Гром желаннее чем жажда, ожидание или, как еще говорится, Жданов. Но единственно соразмерен трансцендентной беде для Ахматовой конечно не Жданов, а может быть только опыт двух миллионов ленинградцев, которые были брошены на заведомо смертельный паек и оказались готовы неготовыми встретить голодное умирание. Почему всех не вывезли когда можно было, почему люди сами не ушли, почему не потребовали референдумом сдачи города? Необъяснимое в существе и в законе нашей страны, как сожжение Москвы в 1812 году. Вернувшись в страшный город, только притворяющийся, что он тот же самый, Ахматова в разумном негодовании говорит на улице 22 сентября 1944 Лидии Яковлевой-Шапориной: «Впечатление от города ужасное, чудовищное. Эти дома, эти 2 миллиона теней, которые над ними витают, теней, умерших с голода. Это нельзя было допустить, надо было эвакуировать всех в августе, в сентябре. Оставить 50 000 — на них бы хватило продуктов. Это чудовищная ошибка властей. Всё здесь ужасно. Во всех людях моральное разрушение, падение». Ахматова, замечает Шапорина, говорила страшно озлобленно и всё сильнее озлобляясь, с пеной у рта, летели брызги слюны.

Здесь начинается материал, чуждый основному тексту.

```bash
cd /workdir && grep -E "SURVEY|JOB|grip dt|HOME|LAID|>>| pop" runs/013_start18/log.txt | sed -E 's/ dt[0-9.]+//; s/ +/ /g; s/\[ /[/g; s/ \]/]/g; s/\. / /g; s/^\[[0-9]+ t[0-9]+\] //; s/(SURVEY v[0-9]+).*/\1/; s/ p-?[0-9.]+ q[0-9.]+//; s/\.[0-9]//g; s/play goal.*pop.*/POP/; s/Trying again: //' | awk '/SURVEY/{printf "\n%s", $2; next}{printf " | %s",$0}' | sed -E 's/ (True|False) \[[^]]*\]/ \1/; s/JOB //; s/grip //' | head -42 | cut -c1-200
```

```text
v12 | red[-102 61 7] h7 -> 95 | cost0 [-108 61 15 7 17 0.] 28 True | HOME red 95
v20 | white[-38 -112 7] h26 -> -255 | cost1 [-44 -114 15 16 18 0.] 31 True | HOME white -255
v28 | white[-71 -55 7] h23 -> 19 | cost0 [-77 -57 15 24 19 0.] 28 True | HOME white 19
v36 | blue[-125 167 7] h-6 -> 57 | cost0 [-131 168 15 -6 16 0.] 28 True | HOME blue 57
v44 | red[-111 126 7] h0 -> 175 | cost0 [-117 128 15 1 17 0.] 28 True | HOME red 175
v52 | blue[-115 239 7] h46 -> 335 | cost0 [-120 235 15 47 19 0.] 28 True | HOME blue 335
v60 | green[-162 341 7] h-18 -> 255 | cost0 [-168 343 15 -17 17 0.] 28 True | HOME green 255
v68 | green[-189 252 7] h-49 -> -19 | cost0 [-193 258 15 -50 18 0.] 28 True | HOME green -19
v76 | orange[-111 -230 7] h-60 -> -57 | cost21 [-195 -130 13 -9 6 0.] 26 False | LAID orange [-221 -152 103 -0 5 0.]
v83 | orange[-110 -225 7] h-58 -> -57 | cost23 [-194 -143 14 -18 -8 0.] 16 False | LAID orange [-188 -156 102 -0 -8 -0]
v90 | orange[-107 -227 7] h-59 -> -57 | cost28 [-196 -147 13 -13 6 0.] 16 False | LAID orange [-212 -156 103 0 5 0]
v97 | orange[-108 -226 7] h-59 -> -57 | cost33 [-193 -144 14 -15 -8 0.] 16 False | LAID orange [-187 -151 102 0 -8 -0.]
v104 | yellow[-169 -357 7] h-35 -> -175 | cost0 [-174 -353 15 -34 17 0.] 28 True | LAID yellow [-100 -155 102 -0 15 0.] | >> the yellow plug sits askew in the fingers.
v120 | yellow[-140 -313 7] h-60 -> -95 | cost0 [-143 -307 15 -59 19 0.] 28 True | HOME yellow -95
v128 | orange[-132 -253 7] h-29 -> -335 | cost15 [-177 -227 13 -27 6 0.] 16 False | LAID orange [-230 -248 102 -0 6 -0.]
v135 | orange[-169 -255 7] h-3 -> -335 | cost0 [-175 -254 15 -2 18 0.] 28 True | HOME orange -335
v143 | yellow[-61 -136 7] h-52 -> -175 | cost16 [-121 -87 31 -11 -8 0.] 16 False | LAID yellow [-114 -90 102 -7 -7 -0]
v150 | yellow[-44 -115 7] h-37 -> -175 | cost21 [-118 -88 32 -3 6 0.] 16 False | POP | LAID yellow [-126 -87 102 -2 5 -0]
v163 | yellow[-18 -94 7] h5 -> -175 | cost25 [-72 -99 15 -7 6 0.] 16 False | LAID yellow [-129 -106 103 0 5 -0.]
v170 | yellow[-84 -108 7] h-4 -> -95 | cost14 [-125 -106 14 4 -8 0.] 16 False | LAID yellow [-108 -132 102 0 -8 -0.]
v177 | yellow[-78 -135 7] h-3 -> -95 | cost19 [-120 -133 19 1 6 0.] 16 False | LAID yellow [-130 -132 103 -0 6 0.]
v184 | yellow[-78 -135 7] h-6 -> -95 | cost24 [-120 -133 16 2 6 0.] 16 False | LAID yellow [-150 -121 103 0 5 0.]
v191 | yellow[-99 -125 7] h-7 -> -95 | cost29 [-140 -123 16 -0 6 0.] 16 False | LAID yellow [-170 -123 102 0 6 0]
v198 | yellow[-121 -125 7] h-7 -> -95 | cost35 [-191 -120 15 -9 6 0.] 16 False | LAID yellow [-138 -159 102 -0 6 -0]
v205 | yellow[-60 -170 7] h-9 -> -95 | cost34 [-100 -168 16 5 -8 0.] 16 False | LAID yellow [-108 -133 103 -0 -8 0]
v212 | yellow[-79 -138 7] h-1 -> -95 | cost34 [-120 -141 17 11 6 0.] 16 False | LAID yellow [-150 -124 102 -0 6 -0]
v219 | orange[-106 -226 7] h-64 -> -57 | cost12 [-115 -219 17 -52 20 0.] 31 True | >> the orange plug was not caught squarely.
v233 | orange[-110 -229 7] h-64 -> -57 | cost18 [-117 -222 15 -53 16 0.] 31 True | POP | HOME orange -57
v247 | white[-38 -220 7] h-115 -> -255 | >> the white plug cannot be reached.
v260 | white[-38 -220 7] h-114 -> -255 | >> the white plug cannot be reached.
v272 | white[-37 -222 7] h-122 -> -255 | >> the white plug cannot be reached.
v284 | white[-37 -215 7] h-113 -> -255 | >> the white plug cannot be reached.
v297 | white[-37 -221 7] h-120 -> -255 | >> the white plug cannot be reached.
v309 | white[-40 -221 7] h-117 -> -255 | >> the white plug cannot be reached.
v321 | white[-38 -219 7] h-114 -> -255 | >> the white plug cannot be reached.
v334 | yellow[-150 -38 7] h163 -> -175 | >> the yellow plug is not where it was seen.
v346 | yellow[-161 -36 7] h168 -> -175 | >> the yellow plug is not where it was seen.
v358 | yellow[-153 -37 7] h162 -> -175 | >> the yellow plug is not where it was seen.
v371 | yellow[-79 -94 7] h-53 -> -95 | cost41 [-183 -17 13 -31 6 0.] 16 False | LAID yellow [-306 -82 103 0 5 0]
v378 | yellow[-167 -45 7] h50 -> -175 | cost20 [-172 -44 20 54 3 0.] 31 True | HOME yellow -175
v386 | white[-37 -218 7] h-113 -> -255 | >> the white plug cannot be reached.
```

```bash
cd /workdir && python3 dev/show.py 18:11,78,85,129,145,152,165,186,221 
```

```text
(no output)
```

«Надо было». А что сделала бы сама Ахматова? Просто осталась бы в городе без рассуждений и без требования капитуляции, если бы ее не заставили почти силой, послав за ней летчика, улететь. Не будь того распоряжения правительства, она ушла бы в землю, в молчание, в свое причитание:«Ленинградскую беду Руками не разведу, Слезами не смою, В землю не зарою. За версту я обойду Ленинградскую беду. Я не песенкой наемной, Я не похвалой нескромной, Я не взглядом, не намеком, Я не словом, не попреком, Я земным поклоном В поле зеленом Помяну».